0.11 - Serval Mapping Integrated (using Rhizome to get map tiles without internet access). Voice calls moving from SIP+RTP via SipDroid and Asterisk to Serval MSIP and MDP, which will improve performance on lossy wireless networks, allowing clear calls over multi-hop links each with 50% packet loss, and greatly reducing the APK size by removing the full Asterisk deployment it currently contains.
0.12 - Consolidate existing work, and address outstanding issues for first public release. 0.12 will become 1.00RC1 when accepted.

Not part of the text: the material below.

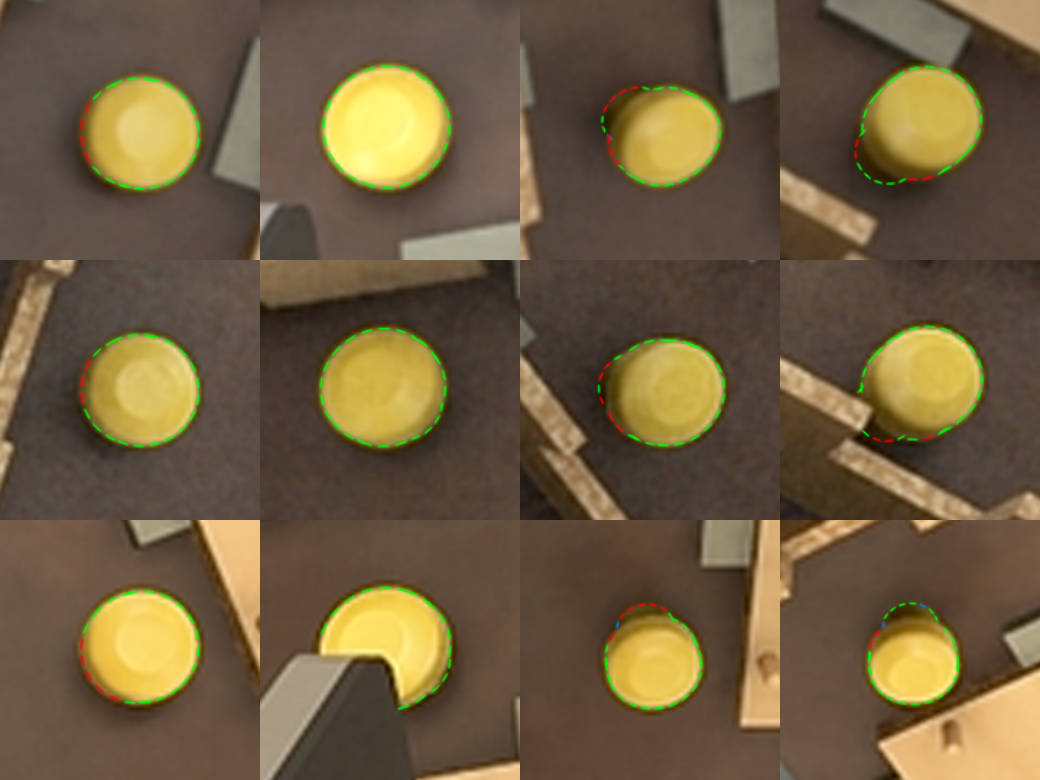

Together, these releases will culminate in a software package that will let you do most mobile-phone type things (voice calls, SMS/MMS, voice mail, push-to-talk) when there is no infrastructure, or for free when infrastructure is available, such as transferring and sharing data among friends and community without having to pay up to $2/MB for SMS traffic or $2/MB for cellular data services.
This is good news for people with very low purchasing power, such as large portions of the population in developing countries as well as for those living in more developed countries such as Australia, where infrastructure is not universally present, especially for those living in rural and remote areas.
But for now, it is back to working on Serval Mesh release 0.08 ...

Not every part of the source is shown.